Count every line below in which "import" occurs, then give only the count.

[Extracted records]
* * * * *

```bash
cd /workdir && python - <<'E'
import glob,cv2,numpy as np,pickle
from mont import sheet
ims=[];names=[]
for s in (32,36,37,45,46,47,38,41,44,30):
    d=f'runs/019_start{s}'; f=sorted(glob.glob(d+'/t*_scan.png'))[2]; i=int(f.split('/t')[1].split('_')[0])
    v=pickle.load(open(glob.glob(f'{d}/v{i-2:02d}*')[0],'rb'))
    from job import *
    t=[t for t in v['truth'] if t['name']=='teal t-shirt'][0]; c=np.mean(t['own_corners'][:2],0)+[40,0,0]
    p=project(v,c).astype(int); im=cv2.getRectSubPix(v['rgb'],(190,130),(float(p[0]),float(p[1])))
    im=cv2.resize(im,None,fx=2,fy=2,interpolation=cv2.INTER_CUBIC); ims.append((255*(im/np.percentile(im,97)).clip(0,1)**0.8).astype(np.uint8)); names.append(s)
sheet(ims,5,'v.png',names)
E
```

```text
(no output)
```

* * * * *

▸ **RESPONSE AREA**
3